PRIOR ART OR ARRANGEMENT

No such prior are is available till date.

INVENTIVE FEATURE OF ARRANGEMENT

Our new method uses counter weight. The inventive feature is the use of moving vehicles as counter weight to lift weight to a desired height allowing it to gain potential energy, which is later used to drive a generator to generate electricity.

ADVANTAGES

The system can be constructed as per our requirement wherever we need electricity, so the distribution cost can be minimized.

• There is no limitation on numbers of systems which can be constructed across the highways.

• The system does not utilize any fuel to produce electricity; hence energy produced is clean and green.

• Such systems can be setup near hilly areas where people, animals or vehicles can save its own energy and at the same time produce it by interacting with our system.

LIMITATIONS

The only limitation is that we can make this system on roads which are frequented with cars and that energy produced is proportional to the number of vehicles it interacts with the system and the height of the system is also a limitation where we have to make bridges for vehicles to be used as inputs

DESCRIPTION

The following describes the construction of the system,

The system is similar to a system of a standard elevator system which uses counter weights.

The elevator consists of all the safety standards which our modern day elevator has. The construction of the elevator is exactly the same as the standard elevator.[SEE SHEET 1]

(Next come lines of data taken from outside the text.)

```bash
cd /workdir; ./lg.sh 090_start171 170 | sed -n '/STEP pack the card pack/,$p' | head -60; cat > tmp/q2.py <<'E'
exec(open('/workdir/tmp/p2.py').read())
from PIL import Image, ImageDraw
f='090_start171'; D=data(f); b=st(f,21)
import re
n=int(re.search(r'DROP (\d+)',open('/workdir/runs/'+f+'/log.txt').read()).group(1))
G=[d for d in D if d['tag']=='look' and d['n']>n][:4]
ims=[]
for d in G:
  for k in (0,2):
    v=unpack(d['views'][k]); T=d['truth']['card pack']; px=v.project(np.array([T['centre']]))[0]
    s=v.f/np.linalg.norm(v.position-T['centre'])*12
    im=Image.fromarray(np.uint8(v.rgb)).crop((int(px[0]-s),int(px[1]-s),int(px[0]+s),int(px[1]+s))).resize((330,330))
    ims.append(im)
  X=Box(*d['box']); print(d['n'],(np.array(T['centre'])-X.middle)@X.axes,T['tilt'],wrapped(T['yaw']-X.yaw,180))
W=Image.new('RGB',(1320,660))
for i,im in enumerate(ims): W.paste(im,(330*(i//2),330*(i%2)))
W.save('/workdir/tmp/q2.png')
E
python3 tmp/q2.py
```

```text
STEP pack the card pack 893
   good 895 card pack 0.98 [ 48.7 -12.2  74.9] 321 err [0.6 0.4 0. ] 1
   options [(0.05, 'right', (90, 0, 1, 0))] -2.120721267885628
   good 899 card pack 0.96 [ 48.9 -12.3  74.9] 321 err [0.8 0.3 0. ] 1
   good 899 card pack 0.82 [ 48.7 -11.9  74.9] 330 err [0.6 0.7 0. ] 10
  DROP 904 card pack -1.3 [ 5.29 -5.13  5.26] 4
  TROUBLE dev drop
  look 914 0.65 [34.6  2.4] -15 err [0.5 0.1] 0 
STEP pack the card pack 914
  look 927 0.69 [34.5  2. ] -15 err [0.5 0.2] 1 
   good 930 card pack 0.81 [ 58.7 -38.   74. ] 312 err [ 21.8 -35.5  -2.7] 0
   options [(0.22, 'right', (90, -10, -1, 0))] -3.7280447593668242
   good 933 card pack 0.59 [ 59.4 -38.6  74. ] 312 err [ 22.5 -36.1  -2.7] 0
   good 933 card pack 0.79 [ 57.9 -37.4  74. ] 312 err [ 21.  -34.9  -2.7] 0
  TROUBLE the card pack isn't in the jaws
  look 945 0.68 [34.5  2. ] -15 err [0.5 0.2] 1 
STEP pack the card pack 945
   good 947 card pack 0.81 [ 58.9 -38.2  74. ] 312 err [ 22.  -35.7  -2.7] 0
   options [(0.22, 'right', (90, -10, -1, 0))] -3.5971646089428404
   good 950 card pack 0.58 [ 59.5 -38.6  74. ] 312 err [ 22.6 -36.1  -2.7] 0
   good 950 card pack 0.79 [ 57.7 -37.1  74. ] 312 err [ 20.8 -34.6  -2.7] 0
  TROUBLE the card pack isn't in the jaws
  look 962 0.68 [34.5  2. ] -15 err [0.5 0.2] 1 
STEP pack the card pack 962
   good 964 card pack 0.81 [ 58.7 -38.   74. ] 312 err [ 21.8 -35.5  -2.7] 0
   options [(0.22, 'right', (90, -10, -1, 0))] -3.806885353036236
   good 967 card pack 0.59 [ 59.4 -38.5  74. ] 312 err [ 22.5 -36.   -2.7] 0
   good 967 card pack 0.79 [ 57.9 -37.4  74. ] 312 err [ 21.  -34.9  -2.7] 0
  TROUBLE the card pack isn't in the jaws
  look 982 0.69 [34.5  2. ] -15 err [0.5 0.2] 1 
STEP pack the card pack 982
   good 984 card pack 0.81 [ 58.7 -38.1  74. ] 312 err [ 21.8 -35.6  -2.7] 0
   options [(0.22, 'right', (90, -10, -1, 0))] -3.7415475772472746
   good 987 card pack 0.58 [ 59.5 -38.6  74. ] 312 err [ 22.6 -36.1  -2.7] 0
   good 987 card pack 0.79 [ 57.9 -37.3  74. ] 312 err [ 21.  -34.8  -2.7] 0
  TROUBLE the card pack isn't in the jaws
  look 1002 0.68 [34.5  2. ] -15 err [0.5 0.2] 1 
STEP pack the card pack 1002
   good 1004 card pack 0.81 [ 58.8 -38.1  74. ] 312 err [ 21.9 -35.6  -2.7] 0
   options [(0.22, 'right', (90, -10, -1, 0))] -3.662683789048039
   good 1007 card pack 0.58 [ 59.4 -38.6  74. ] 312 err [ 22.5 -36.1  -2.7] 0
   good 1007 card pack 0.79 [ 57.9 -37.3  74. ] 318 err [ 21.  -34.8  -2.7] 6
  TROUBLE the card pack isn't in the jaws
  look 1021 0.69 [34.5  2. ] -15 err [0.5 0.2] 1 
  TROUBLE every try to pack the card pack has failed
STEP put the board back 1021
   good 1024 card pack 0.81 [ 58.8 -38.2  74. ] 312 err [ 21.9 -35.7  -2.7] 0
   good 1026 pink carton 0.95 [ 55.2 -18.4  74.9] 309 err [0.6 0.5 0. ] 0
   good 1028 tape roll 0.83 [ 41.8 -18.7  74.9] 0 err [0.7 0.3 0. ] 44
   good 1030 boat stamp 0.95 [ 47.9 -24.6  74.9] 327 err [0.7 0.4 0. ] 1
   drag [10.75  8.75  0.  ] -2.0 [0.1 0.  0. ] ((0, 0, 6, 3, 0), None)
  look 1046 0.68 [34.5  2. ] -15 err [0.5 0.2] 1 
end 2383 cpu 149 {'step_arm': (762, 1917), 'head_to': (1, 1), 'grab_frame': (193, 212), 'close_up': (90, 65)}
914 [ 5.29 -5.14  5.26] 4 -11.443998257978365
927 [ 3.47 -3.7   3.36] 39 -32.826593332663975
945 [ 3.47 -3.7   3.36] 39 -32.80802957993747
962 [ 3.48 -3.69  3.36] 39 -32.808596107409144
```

The size of the elevator 'E' is such that an average big truck of standard size can easily fit in it. The elevator assembly consists of an elevator 'E' which is connected to one end of the suspended chain 'CH' from the top. The chain 'CH' goes over sprockets 'Sl',

'S2', 'S3', 'S4', a governor and braking device 'B.R' and finally the other end of the chain 'CH' is fixed to the upper end of the common rod 'R'. The common rod 'R' already has a fixed counter weight 'W to it, the total weight of the common rod 'R'

and the fixed counter weight 'W is equal to the weight of the empty elevator 'E'. There is a weight bridge ' W.B' which measures the weight of the vehicle which is going to enter the elevator 'E'. The sprockets 'SP and 'S2' are idle sprockets which have frictionless bearings at its centre and who are further mounted on their respective shafts si and s2. These shafts are further mounted on their either sides by pedestal bearings. The pedestal bearings are further fitted on the platform 'P' which is made as a top of the elevator assembly.

The common rod 'R' also passes thru the set of weights Wl, W2, W3, W4, etc which will be used as counter weights by the system. These weights have their individual motorized locking pin assembly inside (SEE SHEET 2). The locking pin assembly consists of a locking pin with a rack on one side. The rack is coupled to a pinion; this pinion is mounted directly on a small motor's axle. The rack and pinion assembly is operated by the sensing device 'S.D'.

The locking pin diameter is equal to the respective hole which is made in the common rod 'R'. The position of the holes 'Hl', η2\ η3\ 'H4' etc on the common rod 'R' and the locking pins 'Pl ', 'P2', 'P3\ 'P4' etc are also such that the locking pins easily fits in their respective holes.

The elevator assembly is constructed at the highest point of a bridge or any mountain top from where the road is down hill. Mostly the height would be around 30 to 40 feet, but can increase if we have the height difference in case of a road coming down a mountain.

The lowest point where the elevator 'E' will reach will have a service road connecting the exit of the elevator 'E' to the main road where the vehicle can continue its journey. The sprocket 'S3' is mounted on the motor's axle with the uni-directional bearing at its centre. The sprocket 'S4' is mounted on the input shaft of gear box with the unidirectional bearing at its centre. The uni-directional bearings in the sprockets S3 and S4 will give us the required coupling of the shafts they are mounted on.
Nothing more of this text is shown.